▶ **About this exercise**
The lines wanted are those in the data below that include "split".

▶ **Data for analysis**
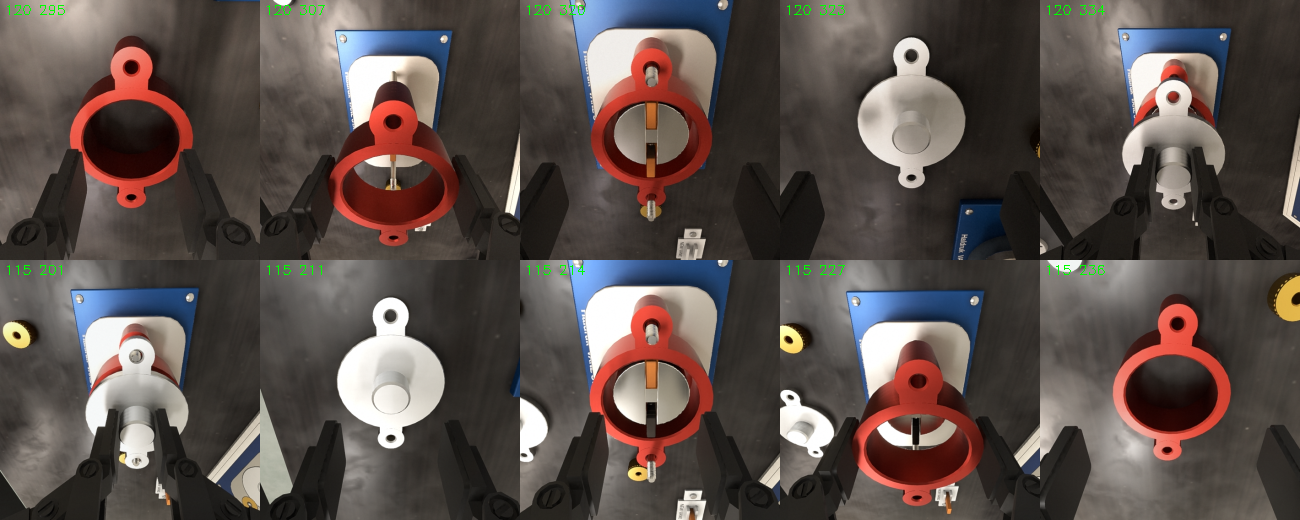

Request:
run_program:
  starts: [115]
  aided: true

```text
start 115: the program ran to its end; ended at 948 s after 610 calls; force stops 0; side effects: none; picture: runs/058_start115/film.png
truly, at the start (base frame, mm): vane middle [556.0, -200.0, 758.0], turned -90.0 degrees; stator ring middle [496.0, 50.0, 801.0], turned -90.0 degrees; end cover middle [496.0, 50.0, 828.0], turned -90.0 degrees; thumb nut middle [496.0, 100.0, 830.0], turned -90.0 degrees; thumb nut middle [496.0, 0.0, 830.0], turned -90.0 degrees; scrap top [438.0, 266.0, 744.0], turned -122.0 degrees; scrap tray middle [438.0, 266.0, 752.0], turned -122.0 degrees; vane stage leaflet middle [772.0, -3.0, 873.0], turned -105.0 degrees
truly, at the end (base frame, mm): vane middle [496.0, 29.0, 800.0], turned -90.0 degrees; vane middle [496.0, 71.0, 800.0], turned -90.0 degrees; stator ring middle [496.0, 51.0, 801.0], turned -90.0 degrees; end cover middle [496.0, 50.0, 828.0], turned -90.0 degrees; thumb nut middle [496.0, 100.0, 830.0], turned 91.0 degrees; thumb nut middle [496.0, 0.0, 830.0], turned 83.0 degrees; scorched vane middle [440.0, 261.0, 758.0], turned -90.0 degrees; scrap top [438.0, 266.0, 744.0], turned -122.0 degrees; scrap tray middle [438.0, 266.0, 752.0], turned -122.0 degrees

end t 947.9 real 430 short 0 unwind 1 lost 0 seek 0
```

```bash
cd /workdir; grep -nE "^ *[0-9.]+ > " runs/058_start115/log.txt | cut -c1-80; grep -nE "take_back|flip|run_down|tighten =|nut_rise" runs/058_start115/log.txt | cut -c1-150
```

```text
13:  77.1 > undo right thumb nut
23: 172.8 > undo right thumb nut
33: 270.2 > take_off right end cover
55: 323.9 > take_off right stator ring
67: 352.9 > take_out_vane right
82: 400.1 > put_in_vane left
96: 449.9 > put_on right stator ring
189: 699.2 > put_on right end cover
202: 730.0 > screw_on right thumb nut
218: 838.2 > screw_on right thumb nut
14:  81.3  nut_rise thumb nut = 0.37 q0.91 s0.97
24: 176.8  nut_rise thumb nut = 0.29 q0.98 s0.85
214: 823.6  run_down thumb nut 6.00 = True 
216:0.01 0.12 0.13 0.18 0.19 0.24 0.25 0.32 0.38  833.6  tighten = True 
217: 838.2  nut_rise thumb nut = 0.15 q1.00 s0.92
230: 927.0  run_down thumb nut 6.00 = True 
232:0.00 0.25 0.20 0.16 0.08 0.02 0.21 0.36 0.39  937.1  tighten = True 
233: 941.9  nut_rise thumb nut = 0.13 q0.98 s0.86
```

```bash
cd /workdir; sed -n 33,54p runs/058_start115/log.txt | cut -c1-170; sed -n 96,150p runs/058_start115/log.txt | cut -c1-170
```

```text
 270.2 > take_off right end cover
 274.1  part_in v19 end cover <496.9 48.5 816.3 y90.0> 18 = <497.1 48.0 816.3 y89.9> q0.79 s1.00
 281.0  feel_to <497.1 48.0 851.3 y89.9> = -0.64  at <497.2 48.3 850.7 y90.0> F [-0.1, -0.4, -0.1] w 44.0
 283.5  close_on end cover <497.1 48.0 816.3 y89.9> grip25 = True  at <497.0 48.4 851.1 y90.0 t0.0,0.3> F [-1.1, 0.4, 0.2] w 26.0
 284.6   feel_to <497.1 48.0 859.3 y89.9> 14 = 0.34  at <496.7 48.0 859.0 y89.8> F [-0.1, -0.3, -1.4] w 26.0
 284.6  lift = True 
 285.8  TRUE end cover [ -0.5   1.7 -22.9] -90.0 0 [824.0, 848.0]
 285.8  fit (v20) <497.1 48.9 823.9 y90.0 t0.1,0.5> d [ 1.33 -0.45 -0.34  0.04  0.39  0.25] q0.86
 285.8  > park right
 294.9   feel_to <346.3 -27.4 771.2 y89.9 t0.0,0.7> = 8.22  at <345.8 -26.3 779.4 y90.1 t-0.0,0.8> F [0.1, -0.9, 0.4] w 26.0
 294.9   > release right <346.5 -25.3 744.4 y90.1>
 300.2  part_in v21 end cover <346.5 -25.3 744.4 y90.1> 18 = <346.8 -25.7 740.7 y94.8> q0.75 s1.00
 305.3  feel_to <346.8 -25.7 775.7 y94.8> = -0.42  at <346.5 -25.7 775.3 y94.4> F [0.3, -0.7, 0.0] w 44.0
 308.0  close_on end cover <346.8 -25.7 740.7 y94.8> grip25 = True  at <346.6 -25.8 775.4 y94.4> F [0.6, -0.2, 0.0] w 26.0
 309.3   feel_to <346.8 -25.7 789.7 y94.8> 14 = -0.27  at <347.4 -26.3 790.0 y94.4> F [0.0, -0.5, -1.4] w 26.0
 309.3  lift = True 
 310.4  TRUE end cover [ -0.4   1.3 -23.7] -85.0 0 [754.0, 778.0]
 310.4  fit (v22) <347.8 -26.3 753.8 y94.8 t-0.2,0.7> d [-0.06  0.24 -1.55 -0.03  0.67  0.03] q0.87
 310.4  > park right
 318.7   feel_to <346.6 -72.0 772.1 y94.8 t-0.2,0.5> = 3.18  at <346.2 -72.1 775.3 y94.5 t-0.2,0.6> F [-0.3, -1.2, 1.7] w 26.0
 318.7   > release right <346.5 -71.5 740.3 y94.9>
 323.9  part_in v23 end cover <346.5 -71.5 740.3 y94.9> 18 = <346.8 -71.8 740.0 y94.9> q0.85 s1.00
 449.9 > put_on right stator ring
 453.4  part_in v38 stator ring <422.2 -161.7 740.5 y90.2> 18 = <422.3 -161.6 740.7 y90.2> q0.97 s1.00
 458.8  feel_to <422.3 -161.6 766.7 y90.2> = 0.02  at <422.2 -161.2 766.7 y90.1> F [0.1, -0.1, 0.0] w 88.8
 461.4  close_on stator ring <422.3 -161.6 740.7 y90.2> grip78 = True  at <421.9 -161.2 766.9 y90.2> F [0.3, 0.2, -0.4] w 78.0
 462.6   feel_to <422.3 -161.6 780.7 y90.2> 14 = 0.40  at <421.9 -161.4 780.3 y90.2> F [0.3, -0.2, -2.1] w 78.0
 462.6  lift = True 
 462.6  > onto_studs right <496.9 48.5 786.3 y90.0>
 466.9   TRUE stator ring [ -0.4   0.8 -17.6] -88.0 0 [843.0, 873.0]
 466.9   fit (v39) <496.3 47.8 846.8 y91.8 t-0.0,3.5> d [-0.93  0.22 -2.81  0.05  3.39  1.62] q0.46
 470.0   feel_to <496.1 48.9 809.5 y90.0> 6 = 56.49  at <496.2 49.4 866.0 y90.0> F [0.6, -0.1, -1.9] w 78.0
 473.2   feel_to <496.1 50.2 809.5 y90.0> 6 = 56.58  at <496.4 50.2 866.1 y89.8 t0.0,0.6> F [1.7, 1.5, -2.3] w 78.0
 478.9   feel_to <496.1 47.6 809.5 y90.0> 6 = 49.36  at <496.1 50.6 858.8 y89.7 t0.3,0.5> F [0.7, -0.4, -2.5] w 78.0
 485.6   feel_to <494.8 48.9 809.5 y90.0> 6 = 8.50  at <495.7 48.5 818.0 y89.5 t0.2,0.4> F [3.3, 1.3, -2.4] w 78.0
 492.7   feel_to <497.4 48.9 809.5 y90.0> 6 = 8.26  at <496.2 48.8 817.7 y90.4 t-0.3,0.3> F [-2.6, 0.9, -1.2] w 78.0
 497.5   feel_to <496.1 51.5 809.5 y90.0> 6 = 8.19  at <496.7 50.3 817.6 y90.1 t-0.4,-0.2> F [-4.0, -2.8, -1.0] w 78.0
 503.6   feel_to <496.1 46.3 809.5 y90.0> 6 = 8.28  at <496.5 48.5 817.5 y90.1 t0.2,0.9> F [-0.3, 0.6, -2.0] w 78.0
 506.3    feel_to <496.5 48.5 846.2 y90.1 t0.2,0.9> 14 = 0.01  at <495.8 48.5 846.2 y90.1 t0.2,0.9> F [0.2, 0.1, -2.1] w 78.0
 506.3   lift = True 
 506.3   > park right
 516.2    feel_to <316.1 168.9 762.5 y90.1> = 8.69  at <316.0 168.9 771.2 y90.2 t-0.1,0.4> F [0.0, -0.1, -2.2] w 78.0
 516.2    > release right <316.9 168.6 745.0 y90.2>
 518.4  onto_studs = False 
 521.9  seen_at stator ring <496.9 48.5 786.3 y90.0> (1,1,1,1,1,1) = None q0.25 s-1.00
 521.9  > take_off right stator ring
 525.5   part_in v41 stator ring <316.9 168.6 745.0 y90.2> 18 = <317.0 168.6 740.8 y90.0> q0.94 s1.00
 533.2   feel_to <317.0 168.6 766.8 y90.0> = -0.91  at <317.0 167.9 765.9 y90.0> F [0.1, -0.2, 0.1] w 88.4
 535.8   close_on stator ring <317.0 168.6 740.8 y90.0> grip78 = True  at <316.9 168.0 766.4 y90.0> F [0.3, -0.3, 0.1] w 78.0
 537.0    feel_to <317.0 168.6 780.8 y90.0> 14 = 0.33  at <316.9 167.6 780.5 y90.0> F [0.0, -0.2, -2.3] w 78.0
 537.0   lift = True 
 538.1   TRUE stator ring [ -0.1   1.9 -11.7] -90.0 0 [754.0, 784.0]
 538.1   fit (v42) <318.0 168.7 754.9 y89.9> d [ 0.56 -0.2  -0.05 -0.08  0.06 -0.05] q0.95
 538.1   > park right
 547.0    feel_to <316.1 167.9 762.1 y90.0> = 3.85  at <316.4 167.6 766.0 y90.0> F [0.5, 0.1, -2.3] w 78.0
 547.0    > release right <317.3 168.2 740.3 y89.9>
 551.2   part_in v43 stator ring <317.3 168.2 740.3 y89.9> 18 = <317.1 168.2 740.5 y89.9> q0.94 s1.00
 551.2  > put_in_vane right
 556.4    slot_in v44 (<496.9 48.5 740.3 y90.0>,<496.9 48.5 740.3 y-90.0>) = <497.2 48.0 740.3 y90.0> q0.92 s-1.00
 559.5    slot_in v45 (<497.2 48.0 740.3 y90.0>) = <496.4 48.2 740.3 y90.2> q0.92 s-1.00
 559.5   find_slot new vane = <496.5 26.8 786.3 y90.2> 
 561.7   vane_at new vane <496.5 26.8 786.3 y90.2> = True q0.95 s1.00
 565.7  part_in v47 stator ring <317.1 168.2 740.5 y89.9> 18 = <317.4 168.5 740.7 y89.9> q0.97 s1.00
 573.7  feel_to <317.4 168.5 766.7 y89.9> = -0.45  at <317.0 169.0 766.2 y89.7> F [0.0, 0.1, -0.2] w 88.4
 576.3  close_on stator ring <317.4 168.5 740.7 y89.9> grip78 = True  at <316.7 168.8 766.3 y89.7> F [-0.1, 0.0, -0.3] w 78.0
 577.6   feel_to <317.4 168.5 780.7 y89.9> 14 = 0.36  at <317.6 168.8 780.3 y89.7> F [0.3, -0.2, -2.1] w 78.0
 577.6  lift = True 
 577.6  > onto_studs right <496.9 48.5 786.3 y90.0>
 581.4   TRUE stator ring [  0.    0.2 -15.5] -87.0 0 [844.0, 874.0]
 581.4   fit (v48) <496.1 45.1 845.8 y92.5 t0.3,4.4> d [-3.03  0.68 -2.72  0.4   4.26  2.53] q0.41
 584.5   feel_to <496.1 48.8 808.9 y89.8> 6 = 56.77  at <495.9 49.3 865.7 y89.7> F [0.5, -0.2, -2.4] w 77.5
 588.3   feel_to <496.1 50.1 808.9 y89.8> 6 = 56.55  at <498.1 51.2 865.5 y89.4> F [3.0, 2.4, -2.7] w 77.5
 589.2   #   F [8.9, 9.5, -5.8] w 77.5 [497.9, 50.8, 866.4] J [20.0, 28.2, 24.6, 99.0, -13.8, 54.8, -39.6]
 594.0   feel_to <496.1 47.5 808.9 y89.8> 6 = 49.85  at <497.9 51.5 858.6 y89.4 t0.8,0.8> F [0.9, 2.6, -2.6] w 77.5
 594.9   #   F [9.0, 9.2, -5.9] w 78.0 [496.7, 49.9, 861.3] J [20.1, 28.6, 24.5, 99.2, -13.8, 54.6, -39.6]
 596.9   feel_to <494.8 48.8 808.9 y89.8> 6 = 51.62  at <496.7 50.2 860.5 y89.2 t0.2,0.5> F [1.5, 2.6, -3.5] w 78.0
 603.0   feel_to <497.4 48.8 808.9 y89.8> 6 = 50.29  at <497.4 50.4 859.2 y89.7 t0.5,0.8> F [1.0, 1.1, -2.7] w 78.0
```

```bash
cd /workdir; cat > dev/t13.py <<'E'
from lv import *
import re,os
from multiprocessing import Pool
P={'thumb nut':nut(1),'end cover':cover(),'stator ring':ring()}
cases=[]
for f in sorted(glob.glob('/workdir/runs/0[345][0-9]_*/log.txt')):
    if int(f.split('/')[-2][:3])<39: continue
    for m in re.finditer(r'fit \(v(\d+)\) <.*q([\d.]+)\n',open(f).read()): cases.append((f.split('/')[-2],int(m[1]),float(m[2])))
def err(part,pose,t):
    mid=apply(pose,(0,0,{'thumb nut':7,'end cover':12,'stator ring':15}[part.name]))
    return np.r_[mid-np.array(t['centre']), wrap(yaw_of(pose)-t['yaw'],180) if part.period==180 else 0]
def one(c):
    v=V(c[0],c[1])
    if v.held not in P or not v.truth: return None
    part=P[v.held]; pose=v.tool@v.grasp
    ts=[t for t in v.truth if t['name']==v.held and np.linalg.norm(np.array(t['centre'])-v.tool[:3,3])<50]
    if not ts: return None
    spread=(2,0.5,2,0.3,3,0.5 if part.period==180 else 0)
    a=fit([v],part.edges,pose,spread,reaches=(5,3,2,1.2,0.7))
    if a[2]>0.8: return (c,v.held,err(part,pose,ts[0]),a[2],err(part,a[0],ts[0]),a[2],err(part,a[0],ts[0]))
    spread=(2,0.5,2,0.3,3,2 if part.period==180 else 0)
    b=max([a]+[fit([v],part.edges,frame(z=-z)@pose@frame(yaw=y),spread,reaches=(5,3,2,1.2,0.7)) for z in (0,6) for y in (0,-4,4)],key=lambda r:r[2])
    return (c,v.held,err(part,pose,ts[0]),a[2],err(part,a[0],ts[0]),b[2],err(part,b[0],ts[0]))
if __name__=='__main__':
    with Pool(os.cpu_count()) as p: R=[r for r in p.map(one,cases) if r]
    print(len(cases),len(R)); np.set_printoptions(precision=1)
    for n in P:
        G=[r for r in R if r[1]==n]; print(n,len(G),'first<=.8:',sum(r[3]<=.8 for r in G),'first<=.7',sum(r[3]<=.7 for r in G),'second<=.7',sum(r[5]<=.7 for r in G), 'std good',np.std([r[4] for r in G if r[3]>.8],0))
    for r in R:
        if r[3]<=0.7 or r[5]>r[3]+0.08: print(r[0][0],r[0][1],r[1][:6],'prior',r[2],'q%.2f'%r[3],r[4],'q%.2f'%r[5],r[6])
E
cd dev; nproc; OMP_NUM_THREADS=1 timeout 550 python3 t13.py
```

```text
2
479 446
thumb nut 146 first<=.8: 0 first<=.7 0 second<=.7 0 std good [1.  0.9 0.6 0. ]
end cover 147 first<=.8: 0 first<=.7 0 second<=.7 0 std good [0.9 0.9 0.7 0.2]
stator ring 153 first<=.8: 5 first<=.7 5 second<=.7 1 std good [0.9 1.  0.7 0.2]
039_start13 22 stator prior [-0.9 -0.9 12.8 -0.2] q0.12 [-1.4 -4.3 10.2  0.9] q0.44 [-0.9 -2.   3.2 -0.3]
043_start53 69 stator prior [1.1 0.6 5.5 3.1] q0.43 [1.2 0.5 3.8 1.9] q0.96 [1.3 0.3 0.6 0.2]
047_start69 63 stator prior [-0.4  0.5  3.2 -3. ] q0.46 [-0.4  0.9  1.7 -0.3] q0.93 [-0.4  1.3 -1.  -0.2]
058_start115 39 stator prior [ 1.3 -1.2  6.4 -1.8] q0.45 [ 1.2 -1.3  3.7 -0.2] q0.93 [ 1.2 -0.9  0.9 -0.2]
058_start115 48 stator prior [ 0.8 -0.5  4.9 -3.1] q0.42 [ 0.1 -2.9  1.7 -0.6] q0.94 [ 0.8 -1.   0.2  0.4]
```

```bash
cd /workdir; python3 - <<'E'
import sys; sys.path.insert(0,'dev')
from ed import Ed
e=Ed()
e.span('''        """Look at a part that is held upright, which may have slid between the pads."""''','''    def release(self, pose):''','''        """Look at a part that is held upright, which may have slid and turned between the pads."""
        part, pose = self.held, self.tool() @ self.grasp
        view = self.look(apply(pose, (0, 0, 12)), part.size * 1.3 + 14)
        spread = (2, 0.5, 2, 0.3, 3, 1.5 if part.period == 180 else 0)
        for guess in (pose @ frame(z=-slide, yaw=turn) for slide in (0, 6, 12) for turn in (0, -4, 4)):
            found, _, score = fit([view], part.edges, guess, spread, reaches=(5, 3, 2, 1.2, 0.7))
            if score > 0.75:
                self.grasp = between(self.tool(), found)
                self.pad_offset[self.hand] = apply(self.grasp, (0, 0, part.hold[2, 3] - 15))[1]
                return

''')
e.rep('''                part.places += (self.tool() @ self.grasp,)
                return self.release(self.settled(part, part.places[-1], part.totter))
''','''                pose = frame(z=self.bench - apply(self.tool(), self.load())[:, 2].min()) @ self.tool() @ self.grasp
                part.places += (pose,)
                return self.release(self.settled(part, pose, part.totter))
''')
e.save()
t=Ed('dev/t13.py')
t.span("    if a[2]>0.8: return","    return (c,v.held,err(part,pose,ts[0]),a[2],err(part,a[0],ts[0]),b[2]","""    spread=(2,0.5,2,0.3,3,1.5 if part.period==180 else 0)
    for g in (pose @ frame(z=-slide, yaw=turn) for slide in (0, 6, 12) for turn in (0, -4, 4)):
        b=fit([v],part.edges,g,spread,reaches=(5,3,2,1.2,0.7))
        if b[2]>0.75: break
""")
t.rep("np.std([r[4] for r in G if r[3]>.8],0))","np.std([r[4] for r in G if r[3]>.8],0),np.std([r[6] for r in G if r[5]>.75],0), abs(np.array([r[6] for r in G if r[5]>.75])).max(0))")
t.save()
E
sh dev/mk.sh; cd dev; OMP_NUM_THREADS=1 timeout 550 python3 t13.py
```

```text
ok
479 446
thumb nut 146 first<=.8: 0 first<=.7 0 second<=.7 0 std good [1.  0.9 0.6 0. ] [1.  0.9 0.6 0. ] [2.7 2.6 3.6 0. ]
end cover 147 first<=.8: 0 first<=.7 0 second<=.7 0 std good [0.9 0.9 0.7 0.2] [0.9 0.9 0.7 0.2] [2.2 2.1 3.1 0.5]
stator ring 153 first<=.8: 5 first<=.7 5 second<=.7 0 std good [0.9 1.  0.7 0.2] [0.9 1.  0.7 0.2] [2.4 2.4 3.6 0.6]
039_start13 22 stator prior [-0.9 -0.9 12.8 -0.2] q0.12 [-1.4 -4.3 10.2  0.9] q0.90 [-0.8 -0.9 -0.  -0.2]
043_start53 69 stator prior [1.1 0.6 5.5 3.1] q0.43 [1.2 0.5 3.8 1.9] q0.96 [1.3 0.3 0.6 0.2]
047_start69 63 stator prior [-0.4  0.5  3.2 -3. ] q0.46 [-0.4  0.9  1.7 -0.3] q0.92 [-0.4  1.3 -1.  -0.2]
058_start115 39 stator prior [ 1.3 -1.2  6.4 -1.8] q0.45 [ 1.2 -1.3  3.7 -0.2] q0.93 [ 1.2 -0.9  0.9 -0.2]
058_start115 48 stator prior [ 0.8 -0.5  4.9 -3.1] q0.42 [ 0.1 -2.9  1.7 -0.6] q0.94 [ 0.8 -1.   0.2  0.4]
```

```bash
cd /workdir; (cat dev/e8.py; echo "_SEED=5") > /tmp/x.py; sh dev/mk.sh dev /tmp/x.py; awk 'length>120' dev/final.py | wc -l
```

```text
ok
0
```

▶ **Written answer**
    if int(f.split('/')[-2][:3])<39: continue
    for m in re.finditer(r'fit \(v(\d+)\) <.*q([\d.]+)\n',open(f).read()): cases.append((f.split('/')[-2],int(m[1]),float(m[2])))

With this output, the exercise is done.